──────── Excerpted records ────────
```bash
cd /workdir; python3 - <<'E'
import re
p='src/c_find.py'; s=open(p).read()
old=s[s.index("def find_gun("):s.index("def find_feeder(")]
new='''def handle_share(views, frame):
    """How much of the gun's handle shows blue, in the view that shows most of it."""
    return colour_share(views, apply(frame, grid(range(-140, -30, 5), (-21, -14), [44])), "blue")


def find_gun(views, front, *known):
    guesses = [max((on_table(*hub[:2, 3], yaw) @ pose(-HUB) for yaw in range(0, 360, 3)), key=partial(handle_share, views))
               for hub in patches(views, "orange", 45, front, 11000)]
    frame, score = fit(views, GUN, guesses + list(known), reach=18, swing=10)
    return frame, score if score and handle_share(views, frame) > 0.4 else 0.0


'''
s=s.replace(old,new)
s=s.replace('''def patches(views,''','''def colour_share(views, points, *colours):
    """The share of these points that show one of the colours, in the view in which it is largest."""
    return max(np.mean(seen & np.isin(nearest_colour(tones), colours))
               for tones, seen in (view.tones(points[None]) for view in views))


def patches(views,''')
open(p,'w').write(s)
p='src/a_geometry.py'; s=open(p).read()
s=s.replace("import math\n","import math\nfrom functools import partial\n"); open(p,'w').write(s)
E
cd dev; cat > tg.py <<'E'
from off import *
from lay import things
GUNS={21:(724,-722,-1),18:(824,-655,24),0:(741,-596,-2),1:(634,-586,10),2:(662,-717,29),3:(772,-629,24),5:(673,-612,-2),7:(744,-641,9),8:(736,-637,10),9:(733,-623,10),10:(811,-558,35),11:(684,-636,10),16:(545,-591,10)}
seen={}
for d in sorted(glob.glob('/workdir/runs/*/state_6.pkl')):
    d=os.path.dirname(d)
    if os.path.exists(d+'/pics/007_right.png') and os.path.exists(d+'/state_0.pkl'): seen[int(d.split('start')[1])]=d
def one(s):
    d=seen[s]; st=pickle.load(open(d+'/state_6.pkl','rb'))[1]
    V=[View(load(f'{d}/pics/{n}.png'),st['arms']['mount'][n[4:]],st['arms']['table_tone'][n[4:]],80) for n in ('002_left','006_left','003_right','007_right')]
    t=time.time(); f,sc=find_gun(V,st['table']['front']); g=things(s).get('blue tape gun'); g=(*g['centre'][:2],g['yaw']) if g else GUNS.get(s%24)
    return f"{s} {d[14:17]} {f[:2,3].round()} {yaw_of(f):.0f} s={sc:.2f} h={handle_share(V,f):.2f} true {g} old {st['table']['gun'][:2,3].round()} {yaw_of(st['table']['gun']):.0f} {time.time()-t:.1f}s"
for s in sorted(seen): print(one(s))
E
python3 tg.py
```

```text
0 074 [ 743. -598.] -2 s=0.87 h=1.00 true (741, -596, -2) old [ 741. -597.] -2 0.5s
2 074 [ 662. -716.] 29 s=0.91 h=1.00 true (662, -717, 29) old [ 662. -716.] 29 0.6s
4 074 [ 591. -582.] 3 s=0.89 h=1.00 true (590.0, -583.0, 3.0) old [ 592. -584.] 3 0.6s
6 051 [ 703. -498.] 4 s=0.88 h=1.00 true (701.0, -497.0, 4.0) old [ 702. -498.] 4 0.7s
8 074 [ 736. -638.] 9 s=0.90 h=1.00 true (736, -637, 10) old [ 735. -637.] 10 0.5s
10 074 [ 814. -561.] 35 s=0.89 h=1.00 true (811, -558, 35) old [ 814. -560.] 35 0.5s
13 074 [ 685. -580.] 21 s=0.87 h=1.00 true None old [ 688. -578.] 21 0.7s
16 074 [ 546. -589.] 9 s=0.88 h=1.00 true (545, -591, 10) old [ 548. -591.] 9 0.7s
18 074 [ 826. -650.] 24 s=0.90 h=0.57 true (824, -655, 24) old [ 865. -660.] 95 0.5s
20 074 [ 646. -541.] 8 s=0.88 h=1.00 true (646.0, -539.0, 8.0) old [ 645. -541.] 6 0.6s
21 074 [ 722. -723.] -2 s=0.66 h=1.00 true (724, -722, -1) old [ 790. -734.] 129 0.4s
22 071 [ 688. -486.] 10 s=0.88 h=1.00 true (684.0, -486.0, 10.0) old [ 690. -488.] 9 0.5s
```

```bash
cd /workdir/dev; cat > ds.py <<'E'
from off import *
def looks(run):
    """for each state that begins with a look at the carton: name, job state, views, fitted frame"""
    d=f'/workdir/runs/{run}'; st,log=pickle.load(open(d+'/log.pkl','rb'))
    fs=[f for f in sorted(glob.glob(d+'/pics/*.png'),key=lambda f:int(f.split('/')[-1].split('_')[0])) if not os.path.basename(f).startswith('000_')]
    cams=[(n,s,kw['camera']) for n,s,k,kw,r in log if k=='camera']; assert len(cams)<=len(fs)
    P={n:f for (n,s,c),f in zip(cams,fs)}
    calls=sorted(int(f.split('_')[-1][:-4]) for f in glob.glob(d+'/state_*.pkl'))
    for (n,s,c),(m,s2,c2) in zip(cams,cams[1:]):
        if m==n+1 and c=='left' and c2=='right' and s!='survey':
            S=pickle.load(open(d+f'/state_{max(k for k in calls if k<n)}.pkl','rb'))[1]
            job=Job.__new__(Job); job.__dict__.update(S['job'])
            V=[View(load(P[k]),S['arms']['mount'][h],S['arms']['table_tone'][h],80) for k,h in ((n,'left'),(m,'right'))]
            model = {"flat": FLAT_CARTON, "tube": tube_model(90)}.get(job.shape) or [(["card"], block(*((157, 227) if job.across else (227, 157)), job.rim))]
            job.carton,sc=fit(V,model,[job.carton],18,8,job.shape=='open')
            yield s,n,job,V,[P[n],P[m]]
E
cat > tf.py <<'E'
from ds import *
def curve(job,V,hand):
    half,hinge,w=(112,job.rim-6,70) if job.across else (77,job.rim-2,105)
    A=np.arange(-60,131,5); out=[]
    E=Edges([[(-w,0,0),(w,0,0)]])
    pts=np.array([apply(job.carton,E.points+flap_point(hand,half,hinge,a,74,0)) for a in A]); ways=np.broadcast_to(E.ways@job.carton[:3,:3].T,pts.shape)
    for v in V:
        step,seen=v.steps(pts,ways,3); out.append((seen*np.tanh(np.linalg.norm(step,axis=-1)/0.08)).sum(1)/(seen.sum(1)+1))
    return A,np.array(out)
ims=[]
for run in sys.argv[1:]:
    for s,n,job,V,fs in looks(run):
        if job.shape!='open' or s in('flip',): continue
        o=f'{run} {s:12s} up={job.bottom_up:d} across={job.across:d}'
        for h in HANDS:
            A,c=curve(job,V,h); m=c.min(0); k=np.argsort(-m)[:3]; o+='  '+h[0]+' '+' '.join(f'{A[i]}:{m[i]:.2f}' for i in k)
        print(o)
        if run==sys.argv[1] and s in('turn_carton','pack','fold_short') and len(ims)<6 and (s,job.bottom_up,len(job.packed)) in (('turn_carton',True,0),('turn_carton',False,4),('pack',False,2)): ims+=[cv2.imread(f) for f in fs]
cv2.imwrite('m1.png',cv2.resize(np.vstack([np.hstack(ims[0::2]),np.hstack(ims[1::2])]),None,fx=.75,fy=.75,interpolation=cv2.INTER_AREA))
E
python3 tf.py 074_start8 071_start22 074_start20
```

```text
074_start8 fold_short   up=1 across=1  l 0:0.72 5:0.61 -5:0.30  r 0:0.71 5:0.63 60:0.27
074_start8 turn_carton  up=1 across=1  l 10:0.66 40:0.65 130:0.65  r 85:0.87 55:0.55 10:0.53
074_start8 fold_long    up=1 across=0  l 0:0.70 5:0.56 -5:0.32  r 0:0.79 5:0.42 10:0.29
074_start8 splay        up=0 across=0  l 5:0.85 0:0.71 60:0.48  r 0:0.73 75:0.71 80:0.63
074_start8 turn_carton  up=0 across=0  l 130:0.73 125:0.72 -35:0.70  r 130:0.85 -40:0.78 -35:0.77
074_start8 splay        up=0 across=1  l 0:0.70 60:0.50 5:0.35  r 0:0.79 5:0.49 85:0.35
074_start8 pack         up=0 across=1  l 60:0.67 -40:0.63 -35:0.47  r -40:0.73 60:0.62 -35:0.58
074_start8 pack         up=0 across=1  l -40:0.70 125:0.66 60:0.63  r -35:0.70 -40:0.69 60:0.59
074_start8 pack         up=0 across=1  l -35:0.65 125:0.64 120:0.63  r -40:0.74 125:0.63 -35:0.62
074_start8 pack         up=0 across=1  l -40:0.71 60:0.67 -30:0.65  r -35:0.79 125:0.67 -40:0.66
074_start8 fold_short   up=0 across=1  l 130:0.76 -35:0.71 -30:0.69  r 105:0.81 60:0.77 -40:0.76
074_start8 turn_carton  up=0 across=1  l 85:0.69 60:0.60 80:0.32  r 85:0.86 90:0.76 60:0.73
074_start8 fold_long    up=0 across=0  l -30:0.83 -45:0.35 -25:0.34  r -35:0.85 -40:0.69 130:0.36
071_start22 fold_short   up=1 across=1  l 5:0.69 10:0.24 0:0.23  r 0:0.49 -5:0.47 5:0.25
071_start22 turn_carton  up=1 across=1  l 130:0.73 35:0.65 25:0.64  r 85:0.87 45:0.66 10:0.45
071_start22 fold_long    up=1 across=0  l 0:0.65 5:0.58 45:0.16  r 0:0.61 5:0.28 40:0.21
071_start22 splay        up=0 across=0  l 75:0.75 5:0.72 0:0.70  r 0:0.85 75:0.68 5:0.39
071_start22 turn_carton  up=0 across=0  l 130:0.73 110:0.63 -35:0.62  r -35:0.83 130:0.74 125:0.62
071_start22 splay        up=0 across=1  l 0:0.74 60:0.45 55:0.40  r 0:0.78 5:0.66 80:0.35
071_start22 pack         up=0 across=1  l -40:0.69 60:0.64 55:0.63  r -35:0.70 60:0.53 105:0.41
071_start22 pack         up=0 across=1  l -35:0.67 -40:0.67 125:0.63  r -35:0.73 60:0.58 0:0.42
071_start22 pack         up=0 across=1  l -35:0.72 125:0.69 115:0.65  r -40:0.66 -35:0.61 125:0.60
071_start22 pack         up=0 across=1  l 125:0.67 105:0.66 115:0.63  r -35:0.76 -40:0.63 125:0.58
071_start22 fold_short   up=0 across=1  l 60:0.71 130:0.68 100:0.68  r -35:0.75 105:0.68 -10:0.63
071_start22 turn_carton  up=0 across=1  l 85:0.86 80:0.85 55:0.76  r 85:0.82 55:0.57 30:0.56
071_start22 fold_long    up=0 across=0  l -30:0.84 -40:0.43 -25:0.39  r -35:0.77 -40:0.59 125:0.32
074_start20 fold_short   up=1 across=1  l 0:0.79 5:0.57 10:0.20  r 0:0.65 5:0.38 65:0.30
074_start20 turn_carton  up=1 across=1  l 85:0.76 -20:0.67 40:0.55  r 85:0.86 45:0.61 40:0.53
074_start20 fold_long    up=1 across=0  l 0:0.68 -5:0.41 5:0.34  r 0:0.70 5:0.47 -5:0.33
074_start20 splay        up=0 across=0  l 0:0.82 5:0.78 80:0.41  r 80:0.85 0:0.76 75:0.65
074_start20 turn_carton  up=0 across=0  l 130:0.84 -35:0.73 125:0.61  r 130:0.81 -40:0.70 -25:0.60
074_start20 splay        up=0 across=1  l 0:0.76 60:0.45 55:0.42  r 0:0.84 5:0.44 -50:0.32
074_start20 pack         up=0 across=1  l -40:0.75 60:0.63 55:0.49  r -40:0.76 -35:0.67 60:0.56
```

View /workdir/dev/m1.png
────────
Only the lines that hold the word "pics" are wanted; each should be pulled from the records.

    if os.path.exists(d+'/pics/007_right.png') and os.path.exists(d+'/state_0.pkl'): seen[int(d.split('start')[1])]=d
    V=[View(load(f'{d}/pics/{n}.png'),st['arms']['mount'][n[4:]],st['arms']['table_tone'][n[4:]],80) for n in ('002_left','006_left','003_right','007_right')]
    fs=[f for f in sorted(glob.glob(d+'/pics/*.png'),key=lambda f:int(f.split('/')[-1].split('_')[0])) if not os.path.basename(f).startswith('000_')]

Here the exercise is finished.